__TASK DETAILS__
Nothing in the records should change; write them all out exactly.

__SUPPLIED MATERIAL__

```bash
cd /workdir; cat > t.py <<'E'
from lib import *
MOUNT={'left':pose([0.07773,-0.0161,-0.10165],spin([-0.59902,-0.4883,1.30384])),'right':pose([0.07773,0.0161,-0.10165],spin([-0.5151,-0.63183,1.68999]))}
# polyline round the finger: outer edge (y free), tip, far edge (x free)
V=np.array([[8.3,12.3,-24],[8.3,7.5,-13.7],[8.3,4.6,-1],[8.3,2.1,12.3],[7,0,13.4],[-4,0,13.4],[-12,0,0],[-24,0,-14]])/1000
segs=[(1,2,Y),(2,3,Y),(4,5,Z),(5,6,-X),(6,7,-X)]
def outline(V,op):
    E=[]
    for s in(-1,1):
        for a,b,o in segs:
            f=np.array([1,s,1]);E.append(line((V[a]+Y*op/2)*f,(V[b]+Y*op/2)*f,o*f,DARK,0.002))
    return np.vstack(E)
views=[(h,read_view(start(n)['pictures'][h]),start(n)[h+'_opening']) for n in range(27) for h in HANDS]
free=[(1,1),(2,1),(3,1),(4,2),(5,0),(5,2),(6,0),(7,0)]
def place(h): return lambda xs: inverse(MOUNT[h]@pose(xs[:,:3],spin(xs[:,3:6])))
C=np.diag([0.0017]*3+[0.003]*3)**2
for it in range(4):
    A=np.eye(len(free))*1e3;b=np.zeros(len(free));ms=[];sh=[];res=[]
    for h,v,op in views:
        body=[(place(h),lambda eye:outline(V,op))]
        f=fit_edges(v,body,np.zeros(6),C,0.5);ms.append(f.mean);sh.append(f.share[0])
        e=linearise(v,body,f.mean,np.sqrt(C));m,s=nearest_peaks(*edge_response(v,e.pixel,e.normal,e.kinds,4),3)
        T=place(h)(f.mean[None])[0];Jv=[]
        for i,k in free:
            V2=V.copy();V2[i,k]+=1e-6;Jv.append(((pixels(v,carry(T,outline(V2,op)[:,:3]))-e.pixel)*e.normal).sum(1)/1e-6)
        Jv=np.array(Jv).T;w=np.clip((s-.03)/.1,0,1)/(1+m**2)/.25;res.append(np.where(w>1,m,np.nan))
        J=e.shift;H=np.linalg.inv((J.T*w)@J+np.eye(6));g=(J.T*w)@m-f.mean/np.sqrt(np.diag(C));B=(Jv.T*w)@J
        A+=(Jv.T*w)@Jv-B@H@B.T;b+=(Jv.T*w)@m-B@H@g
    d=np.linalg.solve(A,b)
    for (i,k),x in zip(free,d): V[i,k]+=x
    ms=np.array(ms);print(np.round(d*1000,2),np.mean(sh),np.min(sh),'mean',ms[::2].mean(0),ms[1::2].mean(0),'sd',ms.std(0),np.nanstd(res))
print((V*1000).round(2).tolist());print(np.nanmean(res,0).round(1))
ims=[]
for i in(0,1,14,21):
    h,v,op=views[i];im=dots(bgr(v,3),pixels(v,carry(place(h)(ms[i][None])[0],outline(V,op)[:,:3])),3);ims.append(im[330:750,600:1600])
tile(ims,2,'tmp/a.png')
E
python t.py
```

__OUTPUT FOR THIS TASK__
```bash
cd /workdir; cat > t.py <<'E'
from lib import *
MOUNT={'left':pose([0.07773,-0.0161,-0.10165],spin([-0.59902,-0.4883,1.30384])),'right':pose([0.07773,0.0161,-0.10165],spin([-0.5151,-0.63183,1.68999]))}
# polyline round the finger: outer edge (y free), tip, far edge (x free)
V=np.array([[8.3,12.3,-24],[8.3,7.5,-13.7],[8.3,4.6,-1],[8.3,2.1,12.3],[7,0,13.4],[-4,0,13.4],[-12,0,0],[-24,0,-14]])/1000
segs=[(1,2,Y),(2,3,Y),(4,5,Z),(5,6,-X),(6,7,-X)]
def outline(V,op):
    E=[]
    for s in(-1,1):
        for a,b,o in segs:
            f=np.array([1,s,1]);E.append(line((V[a]+Y*op/2)*f,(V[b]+Y*op/2)*f,o*f,DARK,0.002))
    return np.vstack(E)
views=[(h,read_view(start(n)['pictures'][h]),start(n)[h+'_opening']) for n in range(27) for h in HANDS]
free=[(1,1),(2,1),(3,1),(4,2),(5,0),(5,2),(6,0),(7,0)]
def place(h): return lambda xs: inverse(MOUNT[h]@pose(xs[:,:3],spin(xs[:,3:6])))
C=np.diag([0.0017]*3+[0.003]*3)**2
for it in range(4):
    A=np.eye(len(free))*1e3;b=np.zeros(len(free));ms=[];sh=[];res=[]
    for h,v,op in views:
        body=[(place(h),lambda eye:outline(V,op))]
        f=fit_edges(v,body,np.zeros(6),C,0.5);ms.append(f.mean);sh.append(f.share[0])
        e=linearise(v,body,f.mean,np.sqrt(C));m,s=nearest_peaks(*edge_response(v,e.pixel,e.normal,e.kinds,4),3)
        T=place(h)(f.mean[None])[0];Jv=[]
        for i,k in free:
            V2=V.copy();V2[i,k]+=1e-6;Jv.append(((pixels(v,carry(T,outline(V2,op)[:,:3]))-e.pixel)*e.normal).sum(1)/1e-6)
        Jv=np.array(Jv).T;w=np.clip((s-.03)/.1,0,1)/(1+m**2)/.25;res.append(np.where(w>1,m,np.nan))
        J=e.shift;H=np.linalg.inv((J.T*w)@J+np.eye(6));g=(J.T*w)@m-f.mean/np.sqrt(np.diag(C));B=(Jv.T*w)@J
        A+=(Jv.T*w)@Jv-B@H@B.T;b+=(Jv.T*w)@m-B@H@g
    d=np.linalg.solve(A,b)
    for (i,k),x in zip(free,d): V[i,k]+=x
    ms=np.array(ms);print(np.round(d*1000,2),np.mean(sh),np.min(sh),'mean',ms[::2].mean(0),ms[1::2].mean(0),'sd',ms.std(0),np.nanstd(res))
print((V*1000).round(2).tolist());print(np.nanmean(res,0).round(1))
ims=[]
for i in(0,1,14,21):
    h,v,op=views[i];im=dots(bgr(v,3),pixels(v,carry(place(h)(ms[i][None])[0],outline(V,op)[:,:3])),3);ims.append(im[330:750,600:1600])
tile(ims,2,'tmp/a.png')
E
python t.py
```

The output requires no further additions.